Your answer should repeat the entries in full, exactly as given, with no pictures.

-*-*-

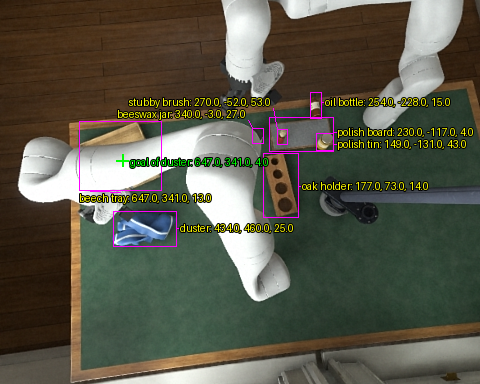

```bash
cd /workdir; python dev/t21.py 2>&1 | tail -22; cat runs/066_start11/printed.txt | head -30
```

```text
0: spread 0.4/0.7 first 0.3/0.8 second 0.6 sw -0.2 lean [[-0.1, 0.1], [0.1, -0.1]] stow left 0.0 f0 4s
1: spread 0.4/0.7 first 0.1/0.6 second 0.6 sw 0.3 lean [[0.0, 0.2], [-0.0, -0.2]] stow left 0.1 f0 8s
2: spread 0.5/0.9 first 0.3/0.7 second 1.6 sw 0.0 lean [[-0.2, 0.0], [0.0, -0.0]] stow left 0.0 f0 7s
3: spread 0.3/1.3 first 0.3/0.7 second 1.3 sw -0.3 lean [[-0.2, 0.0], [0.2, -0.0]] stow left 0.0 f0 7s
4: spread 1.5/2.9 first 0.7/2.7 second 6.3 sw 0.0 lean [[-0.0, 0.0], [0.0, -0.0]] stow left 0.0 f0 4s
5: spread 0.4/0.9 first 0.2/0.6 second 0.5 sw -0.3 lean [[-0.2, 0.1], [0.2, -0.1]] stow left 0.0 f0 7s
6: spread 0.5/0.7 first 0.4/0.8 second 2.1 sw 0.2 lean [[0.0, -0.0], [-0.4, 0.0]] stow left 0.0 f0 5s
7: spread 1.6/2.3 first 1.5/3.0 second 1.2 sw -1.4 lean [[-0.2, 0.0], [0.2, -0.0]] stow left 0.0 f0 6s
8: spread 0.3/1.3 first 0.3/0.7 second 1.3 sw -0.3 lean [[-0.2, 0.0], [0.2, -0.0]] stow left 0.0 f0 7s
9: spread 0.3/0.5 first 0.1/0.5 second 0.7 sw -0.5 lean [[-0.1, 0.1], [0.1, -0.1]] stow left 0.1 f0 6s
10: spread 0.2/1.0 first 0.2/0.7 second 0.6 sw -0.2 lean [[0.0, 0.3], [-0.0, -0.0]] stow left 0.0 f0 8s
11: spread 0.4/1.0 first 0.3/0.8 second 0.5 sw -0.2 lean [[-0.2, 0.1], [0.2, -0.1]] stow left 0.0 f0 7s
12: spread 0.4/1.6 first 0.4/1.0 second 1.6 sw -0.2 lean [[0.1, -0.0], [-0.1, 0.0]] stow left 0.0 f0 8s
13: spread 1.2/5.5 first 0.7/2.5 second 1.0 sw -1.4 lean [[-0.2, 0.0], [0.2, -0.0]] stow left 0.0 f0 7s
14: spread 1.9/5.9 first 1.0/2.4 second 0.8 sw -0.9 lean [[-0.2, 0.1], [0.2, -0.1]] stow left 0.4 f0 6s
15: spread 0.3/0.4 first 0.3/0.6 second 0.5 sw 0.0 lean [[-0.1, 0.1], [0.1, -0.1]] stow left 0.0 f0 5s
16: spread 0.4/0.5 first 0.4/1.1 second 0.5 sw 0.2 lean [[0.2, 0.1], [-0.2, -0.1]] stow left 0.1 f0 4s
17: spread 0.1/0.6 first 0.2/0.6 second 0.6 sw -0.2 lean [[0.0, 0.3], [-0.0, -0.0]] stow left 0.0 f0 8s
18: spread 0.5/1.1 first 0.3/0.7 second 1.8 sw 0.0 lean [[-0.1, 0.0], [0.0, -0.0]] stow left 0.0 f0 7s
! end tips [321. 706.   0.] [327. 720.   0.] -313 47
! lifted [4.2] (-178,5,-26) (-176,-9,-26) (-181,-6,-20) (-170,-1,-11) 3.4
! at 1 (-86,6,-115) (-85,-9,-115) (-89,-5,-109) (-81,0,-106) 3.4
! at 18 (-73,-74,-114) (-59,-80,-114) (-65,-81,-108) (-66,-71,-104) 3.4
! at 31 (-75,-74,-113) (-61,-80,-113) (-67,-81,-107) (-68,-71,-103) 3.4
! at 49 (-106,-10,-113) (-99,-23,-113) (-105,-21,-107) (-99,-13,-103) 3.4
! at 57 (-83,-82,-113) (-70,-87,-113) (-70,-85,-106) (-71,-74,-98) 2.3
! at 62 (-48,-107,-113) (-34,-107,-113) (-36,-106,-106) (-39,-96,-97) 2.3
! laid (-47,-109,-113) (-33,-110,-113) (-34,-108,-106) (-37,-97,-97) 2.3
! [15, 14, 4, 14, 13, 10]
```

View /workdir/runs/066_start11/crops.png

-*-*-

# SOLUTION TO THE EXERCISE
```bash
cd /workdir; python dev/t21.py 2>&1 | tail -22; cat runs/066_start11/printed.txt | head -30
```

```text
0: spread 0.4/0.7 first 0.3/0.8 second 0.6 sw -0.2 lean [[-0.1, 0.1], [0.1, -0.1]] stow left 0.0 f0 4s
1: spread 0.4/0.7 first 0.1/0.6 second 0.6 sw 0.3 lean [[0.0, 0.2], [-0.0, -0.2]] stow left 0.1 f0 8s
2: spread 0.5/0.9 first 0.3/0.7 second 1.6 sw 0.0 lean [[-0.2, 0.0], [0.0, -0.0]] stow left 0.0 f0 7s
3: spread 0.3/1.3 first 0.3/0.7 second 1.3 sw -0.3 lean [[-0.2, 0.0], [0.2, -0.0]] stow left 0.0 f0 7s
4: spread 1.5/2.9 first 0.7/2.7 second 6.3 sw 0.0 lean [[-0.0, 0.0], [0.0, -0.0]] stow left 0.0 f0 4s
5: spread 0.4/0.9 first 0.2/0.6 second 0.5 sw -0.3 lean [[-0.2, 0.1], [0.2, -0.1]] stow left 0.0 f0 7s
6: spread 0.5/0.7 first 0.4/0.8 second 2.1 sw 0.2 lean [[0.0, -0.0], [-0.4, 0.0]] stow left 0.0 f0 5s
7: spread 1.6/2.3 first 1.5/3.0 second 1.2 sw -1.4 lean [[-0.2, 0.0], [0.2, -0.0]] stow left 0.0 f0 6s
8: spread 0.3/1.3 first 0.3/0.7 second 1.3 sw -0.3 lean [[-0.2, 0.0], [0.2, -0.0]] stow left 0.0 f0 7s
9: spread 0.3/0.5 first 0.1/0.5 second 0.7 sw -0.5 lean [[-0.1, 0.1], [0.1, -0.1]] stow left 0.1 f0 6s
10: spread 0.2/1.0 first 0.2/0.7 second 0.6 sw -0.2 lean [[0.0, 0.3], [-0.0, -0.0]] stow left 0.0 f0 8s
11: spread 0.4/1.0 first 0.3/0.8 second 0.5 sw -0.2 lean [[-0.2, 0.1], [0.2, -0.1]] stow left 0.0 f0 7s
12: spread 0.4/1.6 first 0.4/1.0 second 1.6 sw -0.2 lean [[0.1, -0.0], [-0.1, 0.0]] stow left 0.0 f0 8s
13: spread 1.2/5.5 first 0.7/2.5 second 1.0 sw -1.4 lean [[-0.2, 0.0], [0.2, -0.0]] stow left 0.0 f0 7s
14: spread 1.9/5.9 first 1.0/2.4 second 0.8 sw -0.9 lean [[-0.2, 0.1], [0.2, -0.1]] stow left 0.4 f0 6s
15: spread 0.3/0.4 first 0.3/0.6 second 0.5 sw 0.0 lean [[-0.1, 0.1], [0.1, -0.1]] stow left 0.0 f0 5s
16: spread 0.4/0.5 first 0.4/1.1 second 0.5 sw 0.2 lean [[0.2, 0.1], [-0.2, -0.1]] stow left 0.1 f0 4s
17: spread 0.1/0.6 first 0.2/0.6 second 0.6 sw -0.2 lean [[0.0, 0.3], [-0.0, -0.0]] stow left 0.0 f0 8s
18: spread 0.5/1.1 first 0.3/0.7 second 1.8 sw 0.0 lean [[-0.1, 0.0], [0.0, -0.0]] stow left 0.0 f0 7s
! end tips [321. 706.   0.] [327. 720.   0.] -313 47
! lifted [4.2] (-178,5,-26) (-176,-9,-26) (-181,-6,-20) (-170,-1,-11) 3.4
! at 1 (-86,6,-115) (-85,-9,-115) (-89,-5,-109) (-81,0,-106) 3.4
! at 18 (-73,-74,-114) (-59,-80,-114) (-65,-81,-108) (-66,-71,-104) 3.4
! at 31 (-75,-74,-113) (-61,-80,-113) (-67,-81,-107) (-68,-71,-103) 3.4
! at 49 (-106,-10,-113) (-99,-23,-113) (-105,-21,-107) (-99,-13,-103) 3.4
! at 57 (-83,-82,-113) (-70,-87,-113) (-70,-85,-106) (-71,-74,-98) 2.3
! at 62 (-48,-107,-113) (-34,-107,-113) (-36,-106,-106) (-39,-96,-97) 2.3
! laid (-47,-109,-113) (-33,-110,-113) (-34,-108,-106) (-37,-97,-97) 2.3
! [15, 14, 4, 14, 13, 10]
```

View /workdir/runs/066_start11/crops.png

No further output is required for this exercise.